Da Rússia, de Portugal e do Mundo disse...

Caro Maquiavel, uma coisa não justifica outra. A morte deste advogado é uma aberração que desacredita qualquer política. Se os dirigentes russos querem imitar o que de pior se faz no mundo, então essa morte está explicada. Podiam imitar outras coisas mais positivas.

Anónimo disse...

Há teorias da conspiração verdadeiramente hilariantes. Se Milosevic se tivesse entregado voluntariamente ao tribunal de Haia, cheio de vontade de contar umas verdades e incriminar aqueles venenosos da NATO, ainda seria concebível uma conspiração para o impedir de “colocar a boca no trombone”. O melhor para aqueles criminosos americanos e europeus seria mesmo, nesse caso, não o tentar apanhar ou contratar um qualquer mafioso para lhe dar um tiro na tola, não fosse ele fazer revelações bombásticas aos media da EU, que por acaso até publicam histórias incriminatórias dos respectivos governos sem medo de serem “inspeccionados” …

Mas não. O homem ficou verdadeiramente chateado por ser preso e obrigado a ir a tribunal e que a acusação ficou fula da vida porque o seu enfarte do miocárdio negou a devida justiça às suas vítimas. Na verdade, morto, o sujeito só se serviu a ele próprio.

António Campos

MSantos disse...

António Campos

Sobre a questão do pretenso idealismo da intervenção da NATO na guerra dos Balcãs anexo-lhe um texto ilustrativo do livro "Terapia de Choque" de Noami Klein para que se possa rir a bom grado:

" A ideia de que a incapacidade de adoptar o Consenso de Washington podia ser motivo suficiente para provocar uma invasão estrangeira (Iraque) pode parecer rebuscada, mas havia um precedente. Quando a NATO bombardeou Belgrado em 1999, a razão oficial apresentada foram as egrégias violações dos direitos humanos por parte de Slobodan Milosevic que tinham horrorizado o mundo. Mas numa revelação pouco divulgada anos após a guerra do Kosovo, Strob Talbott, vice-secretário de estado da administração Clinton e o principal negociador dos EUA durante a guerra, ofereceu uma explicação bem menos idealista: "À medida que as nações daquela região tentavam reformar as suas economias, mitigar as tentações étnicas e alargar a sociedade civil, Belgrado parecia ter prazer em seguir na direcção oposta. Não é de admirar que a NATO e a Juguslávia tenham acabado em rota de colisão. Foi a resistência da Juguslávia às tendências mais amplas das reformas política e económica - não a desgraça dos albaneses kosovares - que melhor explica a guerra da NATO". A revelação surgiu num livro de 2005 intitulado Collision Course: NATO, Russia and Kosovo de John Norris, antigo director de comunicações de Talbott."

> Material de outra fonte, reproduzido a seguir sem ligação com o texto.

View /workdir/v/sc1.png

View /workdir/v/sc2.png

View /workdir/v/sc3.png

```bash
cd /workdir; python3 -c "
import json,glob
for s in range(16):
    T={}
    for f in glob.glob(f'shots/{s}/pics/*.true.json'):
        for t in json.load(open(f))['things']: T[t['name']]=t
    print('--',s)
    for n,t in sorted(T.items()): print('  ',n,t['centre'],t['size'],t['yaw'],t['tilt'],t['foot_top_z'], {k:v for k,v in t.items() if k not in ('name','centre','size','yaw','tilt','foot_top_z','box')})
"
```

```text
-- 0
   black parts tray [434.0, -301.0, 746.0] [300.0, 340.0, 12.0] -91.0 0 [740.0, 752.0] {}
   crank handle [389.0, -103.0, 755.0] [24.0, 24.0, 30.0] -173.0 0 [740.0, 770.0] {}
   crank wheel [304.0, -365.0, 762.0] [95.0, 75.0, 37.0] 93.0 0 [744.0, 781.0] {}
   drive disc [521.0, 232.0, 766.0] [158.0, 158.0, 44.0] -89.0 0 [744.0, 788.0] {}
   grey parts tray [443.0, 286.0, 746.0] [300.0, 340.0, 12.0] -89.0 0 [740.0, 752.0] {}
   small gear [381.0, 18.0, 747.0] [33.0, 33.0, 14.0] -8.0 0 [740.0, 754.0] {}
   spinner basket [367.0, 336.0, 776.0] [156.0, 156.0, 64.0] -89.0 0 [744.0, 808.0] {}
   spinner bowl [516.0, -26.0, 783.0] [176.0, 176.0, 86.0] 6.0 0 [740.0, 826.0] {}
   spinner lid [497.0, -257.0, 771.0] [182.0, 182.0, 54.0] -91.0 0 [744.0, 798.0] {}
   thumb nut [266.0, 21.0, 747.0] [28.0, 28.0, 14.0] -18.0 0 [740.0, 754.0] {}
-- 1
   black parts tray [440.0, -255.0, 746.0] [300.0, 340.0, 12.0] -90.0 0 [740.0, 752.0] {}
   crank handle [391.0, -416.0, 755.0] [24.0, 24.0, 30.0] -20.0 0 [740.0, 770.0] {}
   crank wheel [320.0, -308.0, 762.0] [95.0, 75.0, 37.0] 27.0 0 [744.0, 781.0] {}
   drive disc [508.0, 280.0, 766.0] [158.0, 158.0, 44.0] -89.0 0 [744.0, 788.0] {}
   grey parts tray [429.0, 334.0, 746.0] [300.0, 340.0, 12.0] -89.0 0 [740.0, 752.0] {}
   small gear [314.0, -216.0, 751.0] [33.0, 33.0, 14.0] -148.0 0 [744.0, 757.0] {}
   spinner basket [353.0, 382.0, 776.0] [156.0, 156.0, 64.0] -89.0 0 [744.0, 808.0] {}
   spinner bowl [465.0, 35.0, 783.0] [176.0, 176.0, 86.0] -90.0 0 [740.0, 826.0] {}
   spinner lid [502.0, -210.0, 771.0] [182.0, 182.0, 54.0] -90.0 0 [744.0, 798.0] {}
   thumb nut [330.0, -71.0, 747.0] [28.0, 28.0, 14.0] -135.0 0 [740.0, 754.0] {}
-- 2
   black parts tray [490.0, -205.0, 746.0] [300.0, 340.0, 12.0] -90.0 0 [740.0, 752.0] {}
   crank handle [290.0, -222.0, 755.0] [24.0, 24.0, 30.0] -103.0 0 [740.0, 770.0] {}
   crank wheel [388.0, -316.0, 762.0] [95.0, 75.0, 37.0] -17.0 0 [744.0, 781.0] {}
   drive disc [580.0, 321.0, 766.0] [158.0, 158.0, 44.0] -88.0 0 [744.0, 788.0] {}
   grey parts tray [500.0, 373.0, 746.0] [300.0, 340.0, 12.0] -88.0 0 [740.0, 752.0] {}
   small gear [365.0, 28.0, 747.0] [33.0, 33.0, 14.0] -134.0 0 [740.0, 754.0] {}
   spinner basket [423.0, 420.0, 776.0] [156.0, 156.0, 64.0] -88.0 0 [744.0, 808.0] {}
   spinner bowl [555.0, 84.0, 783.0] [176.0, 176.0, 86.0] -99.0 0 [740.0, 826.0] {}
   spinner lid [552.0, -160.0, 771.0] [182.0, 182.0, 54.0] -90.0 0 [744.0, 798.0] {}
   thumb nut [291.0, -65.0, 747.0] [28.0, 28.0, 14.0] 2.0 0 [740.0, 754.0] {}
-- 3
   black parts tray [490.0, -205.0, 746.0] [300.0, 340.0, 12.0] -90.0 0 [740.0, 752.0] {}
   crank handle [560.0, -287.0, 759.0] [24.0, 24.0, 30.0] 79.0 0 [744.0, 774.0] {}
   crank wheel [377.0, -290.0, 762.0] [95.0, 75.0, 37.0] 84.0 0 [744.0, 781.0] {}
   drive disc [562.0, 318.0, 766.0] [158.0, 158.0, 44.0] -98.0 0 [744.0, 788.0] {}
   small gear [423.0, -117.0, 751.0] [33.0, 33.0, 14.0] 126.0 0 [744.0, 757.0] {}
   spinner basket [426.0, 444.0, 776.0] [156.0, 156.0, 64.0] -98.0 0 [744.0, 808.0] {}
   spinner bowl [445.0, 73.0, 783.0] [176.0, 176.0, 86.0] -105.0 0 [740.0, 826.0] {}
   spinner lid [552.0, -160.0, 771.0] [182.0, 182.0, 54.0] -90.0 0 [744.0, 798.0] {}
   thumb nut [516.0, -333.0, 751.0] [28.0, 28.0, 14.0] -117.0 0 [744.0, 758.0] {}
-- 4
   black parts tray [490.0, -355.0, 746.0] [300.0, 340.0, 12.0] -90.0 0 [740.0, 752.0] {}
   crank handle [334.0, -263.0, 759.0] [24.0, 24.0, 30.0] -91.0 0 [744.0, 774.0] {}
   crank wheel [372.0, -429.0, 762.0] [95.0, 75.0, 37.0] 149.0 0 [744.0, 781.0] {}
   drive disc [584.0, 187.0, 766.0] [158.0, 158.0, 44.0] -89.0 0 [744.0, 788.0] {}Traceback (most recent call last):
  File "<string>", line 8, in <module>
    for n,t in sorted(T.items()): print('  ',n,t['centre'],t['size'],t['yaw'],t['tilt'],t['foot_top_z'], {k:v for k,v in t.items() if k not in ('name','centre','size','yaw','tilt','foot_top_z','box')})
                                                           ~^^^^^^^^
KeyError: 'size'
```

Outros trabalhos igualmente hilariantes poderá também encontrar nos textos de Carlos Santos Pereira esse grande jornalista, sabe-se lá porquê, foi devotado ao completo esquecimento.

Cumpts
Manuel Santos

Anónimo disse...

Pois é. Tenho a mais absoluta certeza de que as viúvas de Srebrenica, que também não devem estar com muita vontade de rir, concordarão com a afirmação de Talbott de que o estilo de Belgrado de "seguir a direcção oposta" não era exactamente a atitude mais saudável.